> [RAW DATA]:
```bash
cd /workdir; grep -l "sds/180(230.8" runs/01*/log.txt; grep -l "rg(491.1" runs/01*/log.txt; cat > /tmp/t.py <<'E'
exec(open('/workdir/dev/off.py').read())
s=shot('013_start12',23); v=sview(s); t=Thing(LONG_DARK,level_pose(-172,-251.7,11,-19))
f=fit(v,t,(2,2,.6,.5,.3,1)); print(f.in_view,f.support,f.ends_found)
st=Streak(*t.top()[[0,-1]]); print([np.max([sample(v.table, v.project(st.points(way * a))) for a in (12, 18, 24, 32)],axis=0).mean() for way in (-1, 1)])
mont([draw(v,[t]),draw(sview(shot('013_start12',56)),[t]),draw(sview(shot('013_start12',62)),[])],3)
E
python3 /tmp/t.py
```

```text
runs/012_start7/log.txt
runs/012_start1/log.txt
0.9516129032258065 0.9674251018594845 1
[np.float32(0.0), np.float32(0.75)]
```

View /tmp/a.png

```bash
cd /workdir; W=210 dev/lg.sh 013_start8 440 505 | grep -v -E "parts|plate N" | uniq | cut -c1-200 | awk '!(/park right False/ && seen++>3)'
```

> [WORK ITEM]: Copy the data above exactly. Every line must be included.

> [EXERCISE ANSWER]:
```bash
cd /workdir; grep -l "sds/180(230.8" runs/01*/log.txt; grep -l "rg(491.1" runs/01*/log.txt; cat > /tmp/t.py <<'E'
exec(open('/workdir/dev/off.py').read())
s=shot('013_start12',23); v=sview(s); t=Thing(LONG_DARK,level_pose(-172,-251.7,11,-19))
f=fit(v,t,(2,2,.6,.5,.3,1)); print(f.in_view,f.support,f.ends_found)
st=Streak(*t.top()[[0,-1]]); print([np.max([sample(v.table, v.project(st.points(way * a))) for a in (12, 18, 24, 32)],axis=0).mean() for way in (-1, 1)])
mont([draw(v,[t]),draw(sview(shot('013_start12',56)),[t]),draw(sview(shot('013_start12',62)),[])],3)
E
python3 /tmp/t.py
```

```text
runs/012_start7/log.txt
runs/012_start1/log.txt
0.9516129032258065 0.9674251018594845 1
[np.float32(0.0), np.float32(0.75)]
```

View /tmp/a.png

```bash
cd /workdir; W=210 dev/lg.sh 013_start8 440 505 | grep -v -E "parts|plate N" | uniq | cut -c1-200 | awk '!(/park right False/ && seen++>3)'
```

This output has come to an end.